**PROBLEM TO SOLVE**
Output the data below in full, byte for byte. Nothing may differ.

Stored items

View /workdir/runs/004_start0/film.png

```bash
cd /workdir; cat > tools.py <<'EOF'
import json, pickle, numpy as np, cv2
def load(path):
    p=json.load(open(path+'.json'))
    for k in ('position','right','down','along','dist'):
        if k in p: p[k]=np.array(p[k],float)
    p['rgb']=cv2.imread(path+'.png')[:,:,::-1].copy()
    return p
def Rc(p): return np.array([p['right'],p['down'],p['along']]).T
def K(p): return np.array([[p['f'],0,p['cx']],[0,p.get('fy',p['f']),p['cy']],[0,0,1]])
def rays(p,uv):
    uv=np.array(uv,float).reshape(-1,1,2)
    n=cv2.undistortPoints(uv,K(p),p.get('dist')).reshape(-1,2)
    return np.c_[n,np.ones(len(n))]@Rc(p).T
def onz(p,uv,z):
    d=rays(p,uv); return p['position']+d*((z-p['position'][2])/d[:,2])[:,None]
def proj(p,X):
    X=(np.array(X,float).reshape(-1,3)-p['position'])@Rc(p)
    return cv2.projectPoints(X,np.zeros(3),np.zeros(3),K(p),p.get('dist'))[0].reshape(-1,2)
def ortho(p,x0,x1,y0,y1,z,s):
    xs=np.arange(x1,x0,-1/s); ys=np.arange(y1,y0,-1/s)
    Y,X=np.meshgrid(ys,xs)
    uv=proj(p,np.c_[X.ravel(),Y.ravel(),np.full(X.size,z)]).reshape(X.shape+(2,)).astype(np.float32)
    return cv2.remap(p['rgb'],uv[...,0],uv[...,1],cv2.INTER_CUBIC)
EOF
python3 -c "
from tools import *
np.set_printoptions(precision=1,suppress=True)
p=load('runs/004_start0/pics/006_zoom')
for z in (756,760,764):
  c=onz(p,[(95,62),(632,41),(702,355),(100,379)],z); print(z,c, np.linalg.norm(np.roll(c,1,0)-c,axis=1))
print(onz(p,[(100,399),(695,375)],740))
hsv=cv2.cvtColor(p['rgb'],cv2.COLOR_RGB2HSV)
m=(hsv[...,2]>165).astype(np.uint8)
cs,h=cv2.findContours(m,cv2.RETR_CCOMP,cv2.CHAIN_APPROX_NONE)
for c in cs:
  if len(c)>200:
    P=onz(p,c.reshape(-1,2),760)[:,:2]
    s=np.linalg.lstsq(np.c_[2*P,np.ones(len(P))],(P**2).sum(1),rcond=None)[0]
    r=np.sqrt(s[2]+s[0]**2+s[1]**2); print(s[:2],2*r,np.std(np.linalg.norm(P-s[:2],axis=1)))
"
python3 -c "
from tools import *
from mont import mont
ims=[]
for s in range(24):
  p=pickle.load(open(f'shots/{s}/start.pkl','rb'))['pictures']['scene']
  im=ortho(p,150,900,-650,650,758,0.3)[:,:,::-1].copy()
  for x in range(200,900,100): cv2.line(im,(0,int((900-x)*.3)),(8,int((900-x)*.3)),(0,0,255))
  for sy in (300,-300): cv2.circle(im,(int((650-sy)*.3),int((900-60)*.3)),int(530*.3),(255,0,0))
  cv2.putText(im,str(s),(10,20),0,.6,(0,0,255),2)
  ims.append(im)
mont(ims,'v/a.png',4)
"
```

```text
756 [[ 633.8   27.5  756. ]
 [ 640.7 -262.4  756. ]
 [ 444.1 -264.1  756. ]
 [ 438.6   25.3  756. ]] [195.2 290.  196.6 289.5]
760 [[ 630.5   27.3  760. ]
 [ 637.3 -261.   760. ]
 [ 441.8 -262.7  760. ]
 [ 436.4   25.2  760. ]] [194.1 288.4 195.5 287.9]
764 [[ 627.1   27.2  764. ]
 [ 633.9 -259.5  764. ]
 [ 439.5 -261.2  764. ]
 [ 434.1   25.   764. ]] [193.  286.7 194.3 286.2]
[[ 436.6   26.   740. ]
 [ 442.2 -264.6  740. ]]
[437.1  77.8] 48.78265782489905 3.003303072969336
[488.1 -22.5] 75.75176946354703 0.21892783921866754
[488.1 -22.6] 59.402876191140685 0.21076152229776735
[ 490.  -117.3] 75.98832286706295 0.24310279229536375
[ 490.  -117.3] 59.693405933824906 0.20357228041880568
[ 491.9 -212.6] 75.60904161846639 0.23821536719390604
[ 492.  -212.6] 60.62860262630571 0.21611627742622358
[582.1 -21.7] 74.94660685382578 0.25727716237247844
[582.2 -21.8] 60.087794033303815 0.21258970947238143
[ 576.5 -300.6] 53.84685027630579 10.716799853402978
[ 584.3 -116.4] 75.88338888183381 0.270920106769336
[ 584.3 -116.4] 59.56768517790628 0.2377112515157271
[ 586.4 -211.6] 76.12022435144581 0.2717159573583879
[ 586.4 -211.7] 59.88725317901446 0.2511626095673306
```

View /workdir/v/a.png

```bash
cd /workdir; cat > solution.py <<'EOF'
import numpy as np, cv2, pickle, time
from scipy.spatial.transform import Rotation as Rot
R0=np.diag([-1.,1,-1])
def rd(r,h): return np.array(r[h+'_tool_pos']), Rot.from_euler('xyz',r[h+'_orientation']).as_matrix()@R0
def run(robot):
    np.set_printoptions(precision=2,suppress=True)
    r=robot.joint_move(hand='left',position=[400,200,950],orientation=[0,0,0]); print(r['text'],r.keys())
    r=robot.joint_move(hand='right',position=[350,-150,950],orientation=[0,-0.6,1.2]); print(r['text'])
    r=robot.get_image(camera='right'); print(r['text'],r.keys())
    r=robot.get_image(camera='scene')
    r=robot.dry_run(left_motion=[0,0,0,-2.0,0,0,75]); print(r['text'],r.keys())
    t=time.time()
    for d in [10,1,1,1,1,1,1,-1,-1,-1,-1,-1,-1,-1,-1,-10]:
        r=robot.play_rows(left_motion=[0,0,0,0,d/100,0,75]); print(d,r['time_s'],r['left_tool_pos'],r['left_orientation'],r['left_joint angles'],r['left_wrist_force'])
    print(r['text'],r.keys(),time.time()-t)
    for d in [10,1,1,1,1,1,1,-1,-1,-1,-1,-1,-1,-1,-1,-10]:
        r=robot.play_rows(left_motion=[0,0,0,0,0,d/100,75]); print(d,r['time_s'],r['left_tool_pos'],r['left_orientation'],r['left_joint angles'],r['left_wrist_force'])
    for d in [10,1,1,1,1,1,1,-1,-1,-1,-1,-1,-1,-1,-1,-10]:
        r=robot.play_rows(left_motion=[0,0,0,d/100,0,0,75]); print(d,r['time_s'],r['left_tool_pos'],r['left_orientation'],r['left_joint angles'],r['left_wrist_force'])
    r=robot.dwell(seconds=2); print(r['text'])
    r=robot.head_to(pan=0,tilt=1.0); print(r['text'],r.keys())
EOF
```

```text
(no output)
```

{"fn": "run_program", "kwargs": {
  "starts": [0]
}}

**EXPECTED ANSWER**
View /workdir/runs/004_start0/film.png

```bash
cd /workdir; cat > tools.py <<'EOF'
import json, pickle, numpy as np, cv2
def load(path):
    p=json.load(open(path+'.json'))
    for k in ('position','right','down','along','dist'):
        if k in p: p[k]=np.array(p[k],float)
    p['rgb']=cv2.imread(path+'.png')[:,:,::-1].copy()
    return p
def Rc(p): return np.array([p['right'],p['down'],p['along']]).T
def K(p): return np.array([[p['f'],0,p['cx']],[0,p.get('fy',p['f']),p['cy']],[0,0,1]])
def rays(p,uv):
    uv=np.array(uv,float).reshape(-1,1,2)
    n=cv2.undistortPoints(uv,K(p),p.get('dist')).reshape(-1,2)
    return np.c_[n,np.ones(len(n))]@Rc(p).T
def onz(p,uv,z):
    d=rays(p,uv); return p['position']+d*((z-p['position'][2])/d[:,2])[:,None]
def proj(p,X):
    X=(np.array(X,float).reshape(-1,3)-p['position'])@Rc(p)
    return cv2.projectPoints(X,np.zeros(3),np.zeros(3),K(p),p.get('dist'))[0].reshape(-1,2)
def ortho(p,x0,x1,y0,y1,z,s):
    xs=np.arange(x1,x0,-1/s); ys=np.arange(y1,y0,-1/s)
    Y,X=np.meshgrid(ys,xs)
    uv=proj(p,np.c_[X.ravel(),Y.ravel(),np.full(X.size,z)]).reshape(X.shape+(2,)).astype(np.float32)
    return cv2.remap(p['rgb'],uv[...,0],uv[...,1],cv2.INTER_CUBIC)
EOF
python3 -c "
from tools import *
np.set_printoptions(precision=1,suppress=True)
p=load('runs/004_start0/pics/006_zoom')
for z in (756,760,764):
  c=onz(p,[(95,62),(632,41),(702,355),(100,379)],z); print(z,c, np.linalg.norm(np.roll(c,1,0)-c,axis=1))
print(onz(p,[(100,399),(695,375)],740))
hsv=cv2.cvtColor(p['rgb'],cv2.COLOR_RGB2HSV)
m=(hsv[...,2]>165).astype(np.uint8)
cs,h=cv2.findContours(m,cv2.RETR_CCOMP,cv2.CHAIN_APPROX_NONE)
for c in cs:
  if len(c)>200:
    P=onz(p,c.reshape(-1,2),760)[:,:2]
    s=np.linalg.lstsq(np.c_[2*P,np.ones(len(P))],(P**2).sum(1),rcond=None)[0]
    r=np.sqrt(s[2]+s[0]**2+s[1]**2); print(s[:2],2*r,np.std(np.linalg.norm(P-s[:2],axis=1)))
"
python3 -c "
from tools import *
from mont import mont
ims=[]
for s in range(24):
  p=pickle.load(open(f'shots/{s}/start.pkl','rb'))['pictures']['scene']
  im=ortho(p,150,900,-650,650,758,0.3)[:,:,::-1].copy()
  for x in range(200,900,100): cv2.line(im,(0,int((900-x)*.3)),(8,int((900-x)*.3)),(0,0,255))
  for sy in (300,-300): cv2.circle(im,(int((650-sy)*.3),int((900-60)*.3)),int(530*.3),(255,0,0))
  cv2.putText(im,str(s),(10,20),0,.6,(0,0,255),2)
  ims.append(im)
mont(ims,'v/a.png',4)
"
```

```text
756 [[ 633.8   27.5  756. ]
 [ 640.7 -262.4  756. ]
 [ 444.1 -264.1  756. ]
 [ 438.6   25.3  756. ]] [195.2 290.  196.6 289.5]
760 [[ 630.5   27.3  760. ]
 [ 637.3 -261.   760. ]
 [ 441.8 -262.7  760. ]
 [ 436.4   25.2  760. ]] [194.1 288.4 195.5 287.9]
764 [[ 627.1   27.2  764. ]
 [ 633.9 -259.5  764. ]
 [ 439.5 -261.2  764. ]
 [ 434.1   25.   764. ]] [193.  286.7 194.3 286.2]
[[ 436.6   26.   740. ]
 [ 442.2 -264.6  740. ]]
[437.1  77.8] 48.78265782489905 3.003303072969336
[488.1 -22.5] 75.75176946354703 0.21892783921866754
[488.1 -22.6] 59.402876191140685 0.21076152229776735
[ 490.  -117.3] 75.98832286706295 0.24310279229536375
[ 490.  -117.3] 59.693405933824906 0.20357228041880568
[ 491.9 -212.6] 75.60904161846639 0.23821536719390604
[ 492.  -212.6] 60.62860262630571 0.21611627742622358
[582.1 -21.7] 74.94660685382578 0.25727716237247844
[582.2 -21.8] 60.087794033303815 0.21258970947238143
[ 576.5 -300.6] 53.84685027630579 10.716799853402978
[ 584.3 -116.4] 75.88338888183381 0.270920106769336
[ 584.3 -116.4] 59.56768517790628 0.2377112515157271
[ 586.4 -211.6] 76.12022435144581 0.2717159573583879
[ 586.4 -211.7] 59.88725317901446 0.2511626095673306
```

View /workdir/v/a.png

```bash
cd /workdir; cat > solution.py <<'EOF'
import numpy as np, cv2, pickle, time
from scipy.spatial.transform import Rotation as Rot
R0=np.diag([-1.,1,-1])
def rd(r,h): return np.array(r[h+'_tool_pos']), Rot.from_euler('xyz',r[h+'_orientation']).as_matrix()@R0
def run(robot):
    np.set_printoptions(precision=2,suppress=True)
    r=robot.joint_move(hand='left',position=[400,200,950],orientation=[0,0,0]); print(r['text'],r.keys())
    r=robot.joint_move(hand='right',position=[350,-150,950],orientation=[0,-0.6,1.2]); print(r['text'])
    r=robot.get_image(camera='right'); print(r['text'],r.keys())
    r=robot.get_image(camera='scene')
    r=robot.dry_run(left_motion=[0,0,0,-2.0,0,0,75]); print(r['text'],r.keys())
    t=time.time()
    for d in [10,1,1,1,1,1,1,-1,-1,-1,-1,-1,-1,-1,-1,-10]:
        r=robot.play_rows(left_motion=[0,0,0,0,d/100,0,75]); print(d,r['time_s'],r['left_tool_pos'],r['left_orientation'],r['left_joint angles'],r['left_wrist_force'])
    print(r['text'],r.keys(),time.time()-t)
    for d in [10,1,1,1,1,1,1,-1,-1,-1,-1,-1,-1,-1,-1,-10]:
        r=robot.play_rows(left_motion=[0,0,0,0,0,d/100,75]); print(d,r['time_s'],r['left_tool_pos'],r['left_orientation'],r['left_joint angles'],r['left_wrist_force'])
    for d in [10,1,1,1,1,1,1,-1,-1,-1,-1,-1,-1,-1,-1,-10]:
        r=robot.play_rows(left_motion=[0,0,0,d/100,0,0,75]); print(d,r['time_s'],r['left_tool_pos'],r['left_orientation'],r['left_joint angles'],r['left_wrist_force'])
    r=robot.dwell(seconds=2); print(r['text'])
    r=robot.head_to(pan=0,tilt=1.0); print(r['text'],r.keys())
EOF
```

```text
(no output)
```

{"fn": "run_program", "kwargs": {
  "starts": [0]
}}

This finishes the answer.